Звали дядю Василием Львовичем. А меня – Александром и, представьте себе, Сергеевичем. И такое совпадение имен приводило дядю в полный восторг. Он часто повторял, что я должен стать вторым Пушкиным, имея в виду, видимо, мои неуклюжие поэтические опыты в детском саду и в начальной школе. Но в отличие от Пушкинского Василия Львовича, мой дядя совсем не походил на легкомысленного светского льва. Скорее, наоборот, он был затворником, помешанным на своей коллекции.
Из-за этой-то коллекции все и произошло. И можно было бы прямо сейчас начать рассказывать эту странную и во многом жутковатую историю. Но я не могу обойти молчанием, ни дядину личность, ни того, как он стал собирателем, ни тех первых шагов, сделав которые, я сам дошел сюда, в свой сегодняшний день, где уже снова виден мрак и тупик во мраке…
У Василия Львовича было много умных книг. Я читал все подряд и, невзирая на юный возраст, а, может быть, именно благодаря ему, запоминал не столько сюжеты, (в иных книгах они были совсем простенькие), а всякие изречения, которые поражали меня своей ясностью и четкостью. Так у Анатоля Франса я вычитал, что «Случай – это псевдоним Бога, когда он не хочет подписываться собственным именем». Если верить этому, то выходило, что Василия Львовича всю жизнь опекал именно Бог, подобно тому, как в позапрошлые века именитые вельможи опекали своих бастардов.
Совершенно случайно юному Васе, жившему тогда в том же самом провинциальном городке, где впоследствии родился и я, попалась на глаза статья об отделении художественных промыслов при Абрамцевском училище. И он вдруг страстно возжелал туда поступить. Родители не слишком удивились, так как мальчик постоянно что-то лепил, вырезал, выжигал, причем очень кропотливо, доводя до конца каждую начатую работу. Пугало только то, что он будет делать, когда это училище закончит? Старые школьные учителя, воспитанные на идеалах и энтузиазме комсомола-коммунизма, не считали все эти «вольные» профессии пригодными для нормальной жизни – только для хобби. Но Васенька проявил твердость и после восьми классов общеобразовательной школы уехал поступать в Абрамцево.
Там, на первом году обучения, опять же совершенно случайно, он познакомился с одним предприимчивым третьекурсником, который предложил на каникулах, вместо отдыха у мамы – папы, отправиться в экспедицию на поиски старинных икон.
Тут надо заметить, что религия в училище занимала почти всех.

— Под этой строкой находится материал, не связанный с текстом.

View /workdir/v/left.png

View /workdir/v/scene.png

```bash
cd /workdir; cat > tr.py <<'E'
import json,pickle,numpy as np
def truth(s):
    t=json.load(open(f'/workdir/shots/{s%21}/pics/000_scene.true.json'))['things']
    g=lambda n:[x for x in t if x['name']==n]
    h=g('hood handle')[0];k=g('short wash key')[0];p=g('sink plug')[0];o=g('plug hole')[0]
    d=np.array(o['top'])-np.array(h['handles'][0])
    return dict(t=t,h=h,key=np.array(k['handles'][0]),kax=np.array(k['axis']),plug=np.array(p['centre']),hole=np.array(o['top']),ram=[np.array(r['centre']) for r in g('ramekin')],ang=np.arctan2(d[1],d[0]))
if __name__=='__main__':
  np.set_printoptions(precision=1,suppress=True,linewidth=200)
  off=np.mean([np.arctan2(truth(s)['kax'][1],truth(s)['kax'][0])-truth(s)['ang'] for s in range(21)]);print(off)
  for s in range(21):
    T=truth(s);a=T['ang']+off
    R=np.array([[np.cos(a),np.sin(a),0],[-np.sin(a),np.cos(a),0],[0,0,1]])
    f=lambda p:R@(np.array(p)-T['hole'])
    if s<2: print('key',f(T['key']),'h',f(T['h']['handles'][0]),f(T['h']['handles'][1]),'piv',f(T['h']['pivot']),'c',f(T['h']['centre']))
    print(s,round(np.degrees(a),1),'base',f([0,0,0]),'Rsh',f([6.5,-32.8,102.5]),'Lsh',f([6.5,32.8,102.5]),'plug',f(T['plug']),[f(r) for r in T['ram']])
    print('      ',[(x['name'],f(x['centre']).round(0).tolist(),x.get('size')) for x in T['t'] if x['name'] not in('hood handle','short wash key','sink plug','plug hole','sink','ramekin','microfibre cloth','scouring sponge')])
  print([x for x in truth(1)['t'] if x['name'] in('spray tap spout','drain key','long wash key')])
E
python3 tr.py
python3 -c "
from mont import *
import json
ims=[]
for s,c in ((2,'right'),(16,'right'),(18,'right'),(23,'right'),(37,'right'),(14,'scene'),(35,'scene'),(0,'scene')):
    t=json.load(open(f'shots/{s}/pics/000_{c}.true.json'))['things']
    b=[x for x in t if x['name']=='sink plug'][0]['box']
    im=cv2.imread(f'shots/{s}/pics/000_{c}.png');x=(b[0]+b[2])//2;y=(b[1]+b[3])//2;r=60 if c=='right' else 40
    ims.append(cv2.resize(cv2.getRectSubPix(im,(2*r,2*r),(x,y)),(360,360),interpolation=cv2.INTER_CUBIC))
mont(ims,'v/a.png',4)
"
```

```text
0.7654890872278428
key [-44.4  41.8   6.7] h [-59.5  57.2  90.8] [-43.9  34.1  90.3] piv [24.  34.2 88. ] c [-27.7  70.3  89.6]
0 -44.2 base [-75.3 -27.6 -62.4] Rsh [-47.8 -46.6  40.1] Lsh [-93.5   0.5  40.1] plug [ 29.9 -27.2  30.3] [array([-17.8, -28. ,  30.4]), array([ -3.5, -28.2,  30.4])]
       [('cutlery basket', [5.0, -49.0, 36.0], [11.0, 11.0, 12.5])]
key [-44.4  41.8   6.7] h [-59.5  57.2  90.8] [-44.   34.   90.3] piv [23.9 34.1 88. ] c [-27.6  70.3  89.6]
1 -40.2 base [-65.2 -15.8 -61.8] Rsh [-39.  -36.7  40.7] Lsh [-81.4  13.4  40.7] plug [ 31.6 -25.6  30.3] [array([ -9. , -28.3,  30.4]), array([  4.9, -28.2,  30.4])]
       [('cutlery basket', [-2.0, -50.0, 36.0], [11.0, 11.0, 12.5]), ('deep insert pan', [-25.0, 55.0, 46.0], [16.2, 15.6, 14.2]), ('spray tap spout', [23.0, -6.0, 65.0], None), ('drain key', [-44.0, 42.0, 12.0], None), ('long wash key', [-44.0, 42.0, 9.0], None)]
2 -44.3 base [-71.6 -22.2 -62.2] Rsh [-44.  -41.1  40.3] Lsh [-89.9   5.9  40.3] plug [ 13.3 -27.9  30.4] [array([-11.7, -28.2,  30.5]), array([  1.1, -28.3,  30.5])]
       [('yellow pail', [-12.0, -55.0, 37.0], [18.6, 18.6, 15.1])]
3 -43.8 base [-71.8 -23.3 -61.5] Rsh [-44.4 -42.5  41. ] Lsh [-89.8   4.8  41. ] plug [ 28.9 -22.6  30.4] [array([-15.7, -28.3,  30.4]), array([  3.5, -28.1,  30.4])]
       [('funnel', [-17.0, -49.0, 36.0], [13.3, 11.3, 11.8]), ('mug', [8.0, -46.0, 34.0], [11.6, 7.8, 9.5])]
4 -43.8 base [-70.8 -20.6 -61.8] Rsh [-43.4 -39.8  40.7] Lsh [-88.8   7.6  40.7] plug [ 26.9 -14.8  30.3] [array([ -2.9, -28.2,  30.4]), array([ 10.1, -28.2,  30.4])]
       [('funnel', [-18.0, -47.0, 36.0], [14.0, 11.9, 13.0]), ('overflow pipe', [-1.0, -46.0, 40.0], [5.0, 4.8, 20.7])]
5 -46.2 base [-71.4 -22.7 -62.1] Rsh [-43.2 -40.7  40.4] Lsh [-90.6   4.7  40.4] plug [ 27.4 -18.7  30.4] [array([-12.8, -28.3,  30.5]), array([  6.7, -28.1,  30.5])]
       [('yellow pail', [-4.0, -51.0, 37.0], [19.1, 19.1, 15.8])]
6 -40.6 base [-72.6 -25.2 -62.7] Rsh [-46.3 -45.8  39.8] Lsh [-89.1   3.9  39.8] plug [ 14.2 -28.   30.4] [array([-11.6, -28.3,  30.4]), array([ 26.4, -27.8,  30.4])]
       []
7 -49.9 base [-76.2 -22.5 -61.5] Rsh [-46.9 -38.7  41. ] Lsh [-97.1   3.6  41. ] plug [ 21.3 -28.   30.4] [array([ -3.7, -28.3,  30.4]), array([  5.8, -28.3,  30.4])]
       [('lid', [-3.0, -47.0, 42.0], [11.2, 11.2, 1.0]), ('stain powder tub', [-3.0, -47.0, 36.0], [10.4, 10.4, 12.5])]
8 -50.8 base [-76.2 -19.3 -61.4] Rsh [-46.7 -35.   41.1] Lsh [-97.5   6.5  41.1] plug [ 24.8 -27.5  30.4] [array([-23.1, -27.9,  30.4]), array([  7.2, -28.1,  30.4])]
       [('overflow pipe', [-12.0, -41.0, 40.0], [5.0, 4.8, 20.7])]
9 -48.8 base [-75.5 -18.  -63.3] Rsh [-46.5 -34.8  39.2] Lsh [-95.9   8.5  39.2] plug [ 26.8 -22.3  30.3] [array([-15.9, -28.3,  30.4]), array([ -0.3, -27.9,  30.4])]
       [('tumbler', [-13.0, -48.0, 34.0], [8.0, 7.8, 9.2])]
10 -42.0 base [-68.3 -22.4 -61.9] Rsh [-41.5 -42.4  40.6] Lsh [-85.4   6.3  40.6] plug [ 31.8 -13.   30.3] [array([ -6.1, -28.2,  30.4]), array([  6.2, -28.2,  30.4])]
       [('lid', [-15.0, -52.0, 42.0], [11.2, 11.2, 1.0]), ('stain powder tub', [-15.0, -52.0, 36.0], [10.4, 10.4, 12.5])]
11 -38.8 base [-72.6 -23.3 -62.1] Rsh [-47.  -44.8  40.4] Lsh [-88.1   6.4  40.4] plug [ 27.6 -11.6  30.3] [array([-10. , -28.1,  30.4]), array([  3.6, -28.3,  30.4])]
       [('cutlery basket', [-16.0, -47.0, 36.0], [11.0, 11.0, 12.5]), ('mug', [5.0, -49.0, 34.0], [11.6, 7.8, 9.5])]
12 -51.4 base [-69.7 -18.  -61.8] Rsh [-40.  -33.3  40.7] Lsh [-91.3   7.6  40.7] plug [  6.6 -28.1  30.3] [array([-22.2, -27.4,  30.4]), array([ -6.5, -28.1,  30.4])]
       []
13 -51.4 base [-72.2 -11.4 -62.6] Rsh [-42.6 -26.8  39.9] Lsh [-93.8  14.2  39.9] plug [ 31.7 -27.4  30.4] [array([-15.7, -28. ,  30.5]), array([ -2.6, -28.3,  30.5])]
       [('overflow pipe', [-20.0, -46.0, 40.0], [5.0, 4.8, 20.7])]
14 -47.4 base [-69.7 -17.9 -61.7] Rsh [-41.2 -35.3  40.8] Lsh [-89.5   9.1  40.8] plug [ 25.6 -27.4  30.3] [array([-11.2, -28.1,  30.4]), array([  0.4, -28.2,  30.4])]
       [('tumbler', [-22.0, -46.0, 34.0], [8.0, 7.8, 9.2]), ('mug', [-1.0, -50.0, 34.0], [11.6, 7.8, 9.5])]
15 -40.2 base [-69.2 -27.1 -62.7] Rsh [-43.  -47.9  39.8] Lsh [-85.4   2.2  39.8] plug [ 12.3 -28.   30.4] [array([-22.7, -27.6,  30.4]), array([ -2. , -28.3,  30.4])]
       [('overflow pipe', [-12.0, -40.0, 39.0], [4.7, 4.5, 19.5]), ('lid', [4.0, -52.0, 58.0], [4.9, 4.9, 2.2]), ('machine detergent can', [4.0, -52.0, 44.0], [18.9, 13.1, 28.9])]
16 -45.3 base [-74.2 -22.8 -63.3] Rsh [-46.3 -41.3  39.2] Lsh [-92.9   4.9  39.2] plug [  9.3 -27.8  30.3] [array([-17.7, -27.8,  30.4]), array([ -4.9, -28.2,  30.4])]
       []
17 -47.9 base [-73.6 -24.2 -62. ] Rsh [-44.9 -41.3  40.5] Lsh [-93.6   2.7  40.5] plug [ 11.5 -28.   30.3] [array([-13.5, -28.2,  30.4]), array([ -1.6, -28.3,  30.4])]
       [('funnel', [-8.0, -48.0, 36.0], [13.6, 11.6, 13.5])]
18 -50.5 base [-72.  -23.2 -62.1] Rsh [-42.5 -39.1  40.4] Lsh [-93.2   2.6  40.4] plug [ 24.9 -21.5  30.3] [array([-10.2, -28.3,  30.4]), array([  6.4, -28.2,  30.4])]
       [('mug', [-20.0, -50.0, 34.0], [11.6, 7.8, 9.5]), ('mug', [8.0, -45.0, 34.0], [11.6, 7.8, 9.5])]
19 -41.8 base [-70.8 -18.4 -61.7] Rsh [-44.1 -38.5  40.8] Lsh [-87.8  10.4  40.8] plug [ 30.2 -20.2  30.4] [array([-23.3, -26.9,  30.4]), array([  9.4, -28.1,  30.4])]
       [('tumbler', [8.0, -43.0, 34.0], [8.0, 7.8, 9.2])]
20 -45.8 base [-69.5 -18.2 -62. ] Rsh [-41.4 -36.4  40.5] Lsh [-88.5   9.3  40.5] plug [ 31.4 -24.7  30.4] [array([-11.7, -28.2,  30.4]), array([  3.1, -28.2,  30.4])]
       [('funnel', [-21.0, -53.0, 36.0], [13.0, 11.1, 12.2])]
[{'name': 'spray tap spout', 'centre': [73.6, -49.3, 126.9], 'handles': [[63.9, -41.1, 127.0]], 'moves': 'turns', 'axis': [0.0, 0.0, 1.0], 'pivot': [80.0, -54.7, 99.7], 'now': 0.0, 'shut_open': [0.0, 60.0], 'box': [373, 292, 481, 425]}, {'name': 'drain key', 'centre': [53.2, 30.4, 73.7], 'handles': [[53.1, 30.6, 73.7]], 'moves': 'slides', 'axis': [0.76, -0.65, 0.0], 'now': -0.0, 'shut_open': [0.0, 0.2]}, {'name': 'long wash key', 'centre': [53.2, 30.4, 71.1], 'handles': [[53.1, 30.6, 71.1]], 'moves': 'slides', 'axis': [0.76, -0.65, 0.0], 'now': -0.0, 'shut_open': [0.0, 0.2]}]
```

Неподалеку была духовная семинария, которая располагалась в старинном здании, построенном в незапамятные времена. Сохранилось здание великолепно, и воспитанники «художки» частенько ходили под его стены на пленер. Кто знает, что так уж воздействовало на них – то ли сам воздух вокруг семинарии был каким-то особенным, намоленным. То ли величие столетий, осевшее на патриархальных стенах, заставляло зашоренную советско-союзную молодежь смотреть на вещи куда шире, чем предписывали партия и правительство. Но на занятиях по истории искусств очень многие из учащихся жадно вслушивались в идейно кастрированные пересказы библейских сюжетов, а затем, явно не удовлетворенные, отыскивали и тайком почитывали Библию.